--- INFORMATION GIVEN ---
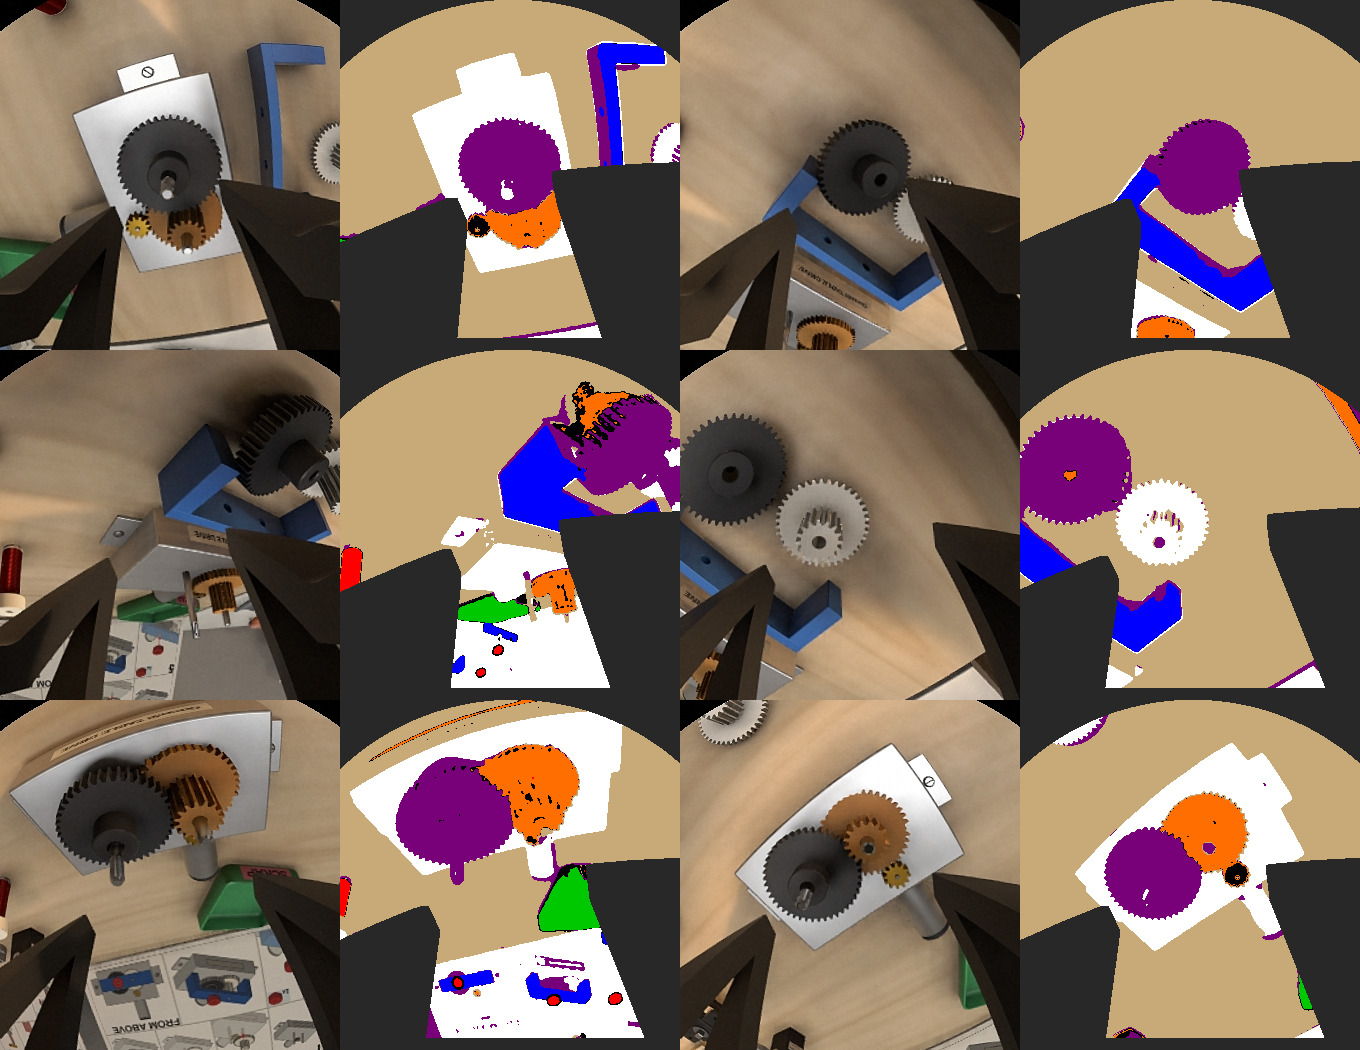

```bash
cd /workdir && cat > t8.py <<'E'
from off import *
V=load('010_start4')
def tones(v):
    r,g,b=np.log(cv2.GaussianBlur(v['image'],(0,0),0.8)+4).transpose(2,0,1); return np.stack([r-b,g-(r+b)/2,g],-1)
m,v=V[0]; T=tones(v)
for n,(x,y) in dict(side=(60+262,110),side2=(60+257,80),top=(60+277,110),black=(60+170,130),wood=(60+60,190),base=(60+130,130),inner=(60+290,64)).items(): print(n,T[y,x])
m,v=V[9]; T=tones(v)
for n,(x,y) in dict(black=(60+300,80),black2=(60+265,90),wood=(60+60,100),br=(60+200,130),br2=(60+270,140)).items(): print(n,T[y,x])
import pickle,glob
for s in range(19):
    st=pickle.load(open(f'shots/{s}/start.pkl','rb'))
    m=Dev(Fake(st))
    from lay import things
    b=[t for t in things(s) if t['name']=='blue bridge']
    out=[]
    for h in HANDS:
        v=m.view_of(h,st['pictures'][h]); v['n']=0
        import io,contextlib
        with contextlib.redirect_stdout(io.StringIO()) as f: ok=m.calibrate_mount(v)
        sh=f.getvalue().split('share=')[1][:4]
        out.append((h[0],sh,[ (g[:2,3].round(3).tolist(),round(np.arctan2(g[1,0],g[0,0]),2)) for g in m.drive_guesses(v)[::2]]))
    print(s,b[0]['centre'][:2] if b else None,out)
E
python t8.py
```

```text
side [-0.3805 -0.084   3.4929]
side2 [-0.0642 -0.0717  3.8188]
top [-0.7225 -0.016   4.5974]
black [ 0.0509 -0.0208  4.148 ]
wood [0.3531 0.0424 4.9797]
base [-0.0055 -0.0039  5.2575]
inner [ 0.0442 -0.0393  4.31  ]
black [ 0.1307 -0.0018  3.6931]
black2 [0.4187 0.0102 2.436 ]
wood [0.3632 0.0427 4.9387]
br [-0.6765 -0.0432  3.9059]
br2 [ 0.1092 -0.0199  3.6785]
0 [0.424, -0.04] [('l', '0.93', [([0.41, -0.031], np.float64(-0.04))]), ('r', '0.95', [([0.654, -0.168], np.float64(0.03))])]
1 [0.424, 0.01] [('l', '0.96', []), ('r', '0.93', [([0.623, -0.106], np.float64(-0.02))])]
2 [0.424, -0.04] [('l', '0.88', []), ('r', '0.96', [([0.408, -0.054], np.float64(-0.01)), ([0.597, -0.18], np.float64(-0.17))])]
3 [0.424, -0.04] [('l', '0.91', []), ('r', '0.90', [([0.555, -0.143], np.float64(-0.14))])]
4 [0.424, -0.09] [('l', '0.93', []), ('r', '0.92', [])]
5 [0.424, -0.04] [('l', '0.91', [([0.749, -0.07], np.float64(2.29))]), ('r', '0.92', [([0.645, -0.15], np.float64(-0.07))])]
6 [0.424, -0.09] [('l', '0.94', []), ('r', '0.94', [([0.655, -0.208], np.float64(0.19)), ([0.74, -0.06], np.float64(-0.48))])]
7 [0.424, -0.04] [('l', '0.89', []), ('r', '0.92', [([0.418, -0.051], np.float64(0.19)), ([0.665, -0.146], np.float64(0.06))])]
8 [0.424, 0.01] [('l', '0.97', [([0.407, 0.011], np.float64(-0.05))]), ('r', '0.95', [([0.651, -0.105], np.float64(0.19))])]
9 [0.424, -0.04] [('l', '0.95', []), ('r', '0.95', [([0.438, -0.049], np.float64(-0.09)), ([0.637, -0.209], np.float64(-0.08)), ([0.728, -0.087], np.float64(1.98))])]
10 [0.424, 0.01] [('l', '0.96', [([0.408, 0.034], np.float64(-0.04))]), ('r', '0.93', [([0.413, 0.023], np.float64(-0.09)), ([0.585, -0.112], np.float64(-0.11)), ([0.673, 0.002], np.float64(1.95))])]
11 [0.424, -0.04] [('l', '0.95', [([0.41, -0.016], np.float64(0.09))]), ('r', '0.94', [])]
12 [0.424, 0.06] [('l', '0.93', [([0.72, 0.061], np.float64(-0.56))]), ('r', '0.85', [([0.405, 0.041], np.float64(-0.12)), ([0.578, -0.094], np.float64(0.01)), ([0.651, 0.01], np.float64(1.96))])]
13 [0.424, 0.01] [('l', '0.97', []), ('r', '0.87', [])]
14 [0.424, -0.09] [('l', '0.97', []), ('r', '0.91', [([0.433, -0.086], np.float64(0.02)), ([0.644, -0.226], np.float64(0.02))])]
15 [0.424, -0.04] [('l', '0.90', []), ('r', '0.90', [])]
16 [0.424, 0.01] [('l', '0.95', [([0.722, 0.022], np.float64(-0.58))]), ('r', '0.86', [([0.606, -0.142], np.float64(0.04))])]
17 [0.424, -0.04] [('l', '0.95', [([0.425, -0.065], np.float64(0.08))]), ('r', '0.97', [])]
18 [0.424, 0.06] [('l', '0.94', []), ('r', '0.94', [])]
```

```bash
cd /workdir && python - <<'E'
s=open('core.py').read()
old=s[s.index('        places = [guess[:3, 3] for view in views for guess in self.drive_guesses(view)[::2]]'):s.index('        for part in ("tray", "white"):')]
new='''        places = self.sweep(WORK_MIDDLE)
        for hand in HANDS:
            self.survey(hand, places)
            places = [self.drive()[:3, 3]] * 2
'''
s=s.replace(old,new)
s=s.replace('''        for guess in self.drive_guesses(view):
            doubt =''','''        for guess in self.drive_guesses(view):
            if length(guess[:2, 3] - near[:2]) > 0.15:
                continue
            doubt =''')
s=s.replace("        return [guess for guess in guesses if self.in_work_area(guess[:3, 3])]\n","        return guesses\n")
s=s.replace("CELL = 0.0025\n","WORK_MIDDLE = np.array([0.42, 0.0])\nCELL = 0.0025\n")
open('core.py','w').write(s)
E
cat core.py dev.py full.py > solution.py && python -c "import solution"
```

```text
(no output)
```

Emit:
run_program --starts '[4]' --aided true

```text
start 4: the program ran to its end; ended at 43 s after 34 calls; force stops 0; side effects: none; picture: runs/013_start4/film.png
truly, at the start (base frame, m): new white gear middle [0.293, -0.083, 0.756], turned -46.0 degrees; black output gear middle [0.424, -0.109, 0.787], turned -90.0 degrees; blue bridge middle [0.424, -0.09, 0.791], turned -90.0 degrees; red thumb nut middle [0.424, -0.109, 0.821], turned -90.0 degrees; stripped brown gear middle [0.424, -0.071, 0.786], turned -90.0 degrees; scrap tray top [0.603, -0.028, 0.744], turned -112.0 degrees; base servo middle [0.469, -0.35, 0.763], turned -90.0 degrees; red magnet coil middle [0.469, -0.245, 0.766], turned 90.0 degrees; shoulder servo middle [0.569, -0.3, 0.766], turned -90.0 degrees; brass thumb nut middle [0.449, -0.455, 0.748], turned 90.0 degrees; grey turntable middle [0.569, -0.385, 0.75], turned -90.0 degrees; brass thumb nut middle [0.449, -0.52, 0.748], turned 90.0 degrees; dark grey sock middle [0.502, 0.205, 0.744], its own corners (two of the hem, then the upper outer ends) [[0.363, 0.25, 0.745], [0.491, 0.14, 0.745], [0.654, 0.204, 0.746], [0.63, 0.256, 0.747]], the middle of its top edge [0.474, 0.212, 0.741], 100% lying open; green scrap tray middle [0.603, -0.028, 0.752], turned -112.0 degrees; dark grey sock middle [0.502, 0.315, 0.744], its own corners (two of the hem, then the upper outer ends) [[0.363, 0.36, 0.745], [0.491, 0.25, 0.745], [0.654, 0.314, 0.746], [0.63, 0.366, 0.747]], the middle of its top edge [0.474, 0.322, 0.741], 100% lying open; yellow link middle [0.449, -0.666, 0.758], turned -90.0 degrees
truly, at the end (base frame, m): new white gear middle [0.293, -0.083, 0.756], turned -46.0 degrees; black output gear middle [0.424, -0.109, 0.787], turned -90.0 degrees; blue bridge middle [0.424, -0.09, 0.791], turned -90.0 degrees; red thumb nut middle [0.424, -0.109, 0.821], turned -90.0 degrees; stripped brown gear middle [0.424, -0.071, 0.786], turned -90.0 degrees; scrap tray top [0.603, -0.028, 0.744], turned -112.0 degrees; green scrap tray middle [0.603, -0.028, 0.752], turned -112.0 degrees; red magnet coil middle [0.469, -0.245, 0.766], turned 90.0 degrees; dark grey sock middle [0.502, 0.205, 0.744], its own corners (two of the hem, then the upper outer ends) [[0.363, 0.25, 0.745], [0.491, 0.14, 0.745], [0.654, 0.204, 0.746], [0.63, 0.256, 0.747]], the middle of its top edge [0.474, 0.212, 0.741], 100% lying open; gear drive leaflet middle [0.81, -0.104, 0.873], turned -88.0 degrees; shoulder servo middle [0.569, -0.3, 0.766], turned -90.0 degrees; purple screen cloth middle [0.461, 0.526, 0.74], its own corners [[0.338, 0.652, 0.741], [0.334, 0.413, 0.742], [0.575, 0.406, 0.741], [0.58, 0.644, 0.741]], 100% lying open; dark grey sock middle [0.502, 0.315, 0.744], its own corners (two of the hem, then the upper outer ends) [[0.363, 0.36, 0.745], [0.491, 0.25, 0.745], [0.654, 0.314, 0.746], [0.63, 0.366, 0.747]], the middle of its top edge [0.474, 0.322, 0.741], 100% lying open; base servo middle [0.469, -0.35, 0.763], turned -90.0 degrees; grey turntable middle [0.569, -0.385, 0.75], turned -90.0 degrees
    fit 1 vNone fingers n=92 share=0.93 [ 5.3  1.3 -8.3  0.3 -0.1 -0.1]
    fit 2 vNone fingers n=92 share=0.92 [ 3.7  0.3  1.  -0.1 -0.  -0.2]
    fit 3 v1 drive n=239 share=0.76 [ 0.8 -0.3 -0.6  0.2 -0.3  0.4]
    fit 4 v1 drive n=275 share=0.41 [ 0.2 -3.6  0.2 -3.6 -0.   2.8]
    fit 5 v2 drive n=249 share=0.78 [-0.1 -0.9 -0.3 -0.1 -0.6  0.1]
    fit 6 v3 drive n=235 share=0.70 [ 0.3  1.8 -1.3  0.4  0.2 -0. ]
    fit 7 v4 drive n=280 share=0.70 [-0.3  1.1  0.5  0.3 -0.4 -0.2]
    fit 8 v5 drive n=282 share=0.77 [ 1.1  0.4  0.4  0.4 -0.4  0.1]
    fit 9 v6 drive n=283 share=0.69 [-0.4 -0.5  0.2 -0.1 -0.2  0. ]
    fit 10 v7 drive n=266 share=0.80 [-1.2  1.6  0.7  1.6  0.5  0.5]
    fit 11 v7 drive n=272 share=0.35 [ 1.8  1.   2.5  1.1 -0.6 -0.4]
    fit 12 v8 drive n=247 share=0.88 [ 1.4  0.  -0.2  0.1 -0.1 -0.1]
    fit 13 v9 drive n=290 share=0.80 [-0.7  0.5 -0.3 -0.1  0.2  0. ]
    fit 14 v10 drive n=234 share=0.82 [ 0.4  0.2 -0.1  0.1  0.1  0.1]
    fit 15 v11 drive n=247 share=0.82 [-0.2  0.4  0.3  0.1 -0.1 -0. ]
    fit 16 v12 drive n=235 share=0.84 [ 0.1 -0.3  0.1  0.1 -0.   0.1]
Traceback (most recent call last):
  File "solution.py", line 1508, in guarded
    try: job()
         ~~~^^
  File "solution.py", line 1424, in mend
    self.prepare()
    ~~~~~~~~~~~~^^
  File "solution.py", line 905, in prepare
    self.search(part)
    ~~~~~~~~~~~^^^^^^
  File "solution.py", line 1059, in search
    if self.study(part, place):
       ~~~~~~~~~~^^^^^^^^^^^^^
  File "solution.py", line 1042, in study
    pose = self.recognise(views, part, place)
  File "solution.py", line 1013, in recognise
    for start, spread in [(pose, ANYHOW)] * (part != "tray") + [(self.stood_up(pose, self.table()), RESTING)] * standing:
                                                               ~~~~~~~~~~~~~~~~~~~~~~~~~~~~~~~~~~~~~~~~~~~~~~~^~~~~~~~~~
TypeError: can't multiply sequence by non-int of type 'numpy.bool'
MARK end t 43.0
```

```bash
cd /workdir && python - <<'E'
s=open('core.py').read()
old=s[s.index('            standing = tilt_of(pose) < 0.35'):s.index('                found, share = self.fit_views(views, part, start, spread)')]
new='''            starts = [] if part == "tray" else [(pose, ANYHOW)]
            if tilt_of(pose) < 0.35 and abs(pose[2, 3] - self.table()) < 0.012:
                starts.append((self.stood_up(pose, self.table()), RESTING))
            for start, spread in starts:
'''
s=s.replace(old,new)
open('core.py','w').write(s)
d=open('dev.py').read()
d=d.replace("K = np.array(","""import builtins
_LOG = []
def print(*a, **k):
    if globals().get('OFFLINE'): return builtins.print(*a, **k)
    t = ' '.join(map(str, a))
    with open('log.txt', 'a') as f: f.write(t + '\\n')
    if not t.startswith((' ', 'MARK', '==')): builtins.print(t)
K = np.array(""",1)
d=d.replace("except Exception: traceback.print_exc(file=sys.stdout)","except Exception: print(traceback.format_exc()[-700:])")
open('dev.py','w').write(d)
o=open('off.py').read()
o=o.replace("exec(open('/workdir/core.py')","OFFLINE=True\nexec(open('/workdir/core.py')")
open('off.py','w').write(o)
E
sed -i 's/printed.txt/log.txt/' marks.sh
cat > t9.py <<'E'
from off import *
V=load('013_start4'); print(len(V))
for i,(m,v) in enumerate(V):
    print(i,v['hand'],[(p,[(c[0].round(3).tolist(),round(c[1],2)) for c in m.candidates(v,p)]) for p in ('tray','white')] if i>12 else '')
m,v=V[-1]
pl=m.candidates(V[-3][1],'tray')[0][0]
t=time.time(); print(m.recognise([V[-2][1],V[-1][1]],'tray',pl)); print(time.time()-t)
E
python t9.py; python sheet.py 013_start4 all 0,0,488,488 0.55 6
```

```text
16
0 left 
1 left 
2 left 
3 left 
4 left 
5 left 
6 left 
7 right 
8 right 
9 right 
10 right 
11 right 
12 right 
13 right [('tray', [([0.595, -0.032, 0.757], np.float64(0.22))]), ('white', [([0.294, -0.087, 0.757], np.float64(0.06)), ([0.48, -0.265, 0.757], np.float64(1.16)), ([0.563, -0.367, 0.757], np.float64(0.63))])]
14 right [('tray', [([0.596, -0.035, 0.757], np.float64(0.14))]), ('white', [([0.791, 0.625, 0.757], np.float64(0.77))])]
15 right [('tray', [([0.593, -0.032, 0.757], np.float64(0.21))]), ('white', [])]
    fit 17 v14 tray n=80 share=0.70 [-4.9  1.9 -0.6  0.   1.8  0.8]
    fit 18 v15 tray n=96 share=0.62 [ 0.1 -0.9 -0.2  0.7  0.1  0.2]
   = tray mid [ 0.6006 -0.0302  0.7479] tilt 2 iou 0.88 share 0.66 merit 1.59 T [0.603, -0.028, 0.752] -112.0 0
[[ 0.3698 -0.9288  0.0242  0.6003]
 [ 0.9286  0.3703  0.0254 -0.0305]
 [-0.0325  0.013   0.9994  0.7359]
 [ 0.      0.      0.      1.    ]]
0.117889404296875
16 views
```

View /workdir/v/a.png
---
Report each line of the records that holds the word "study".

    if self.study(part, place):
  File "solution.py", line 1042, in study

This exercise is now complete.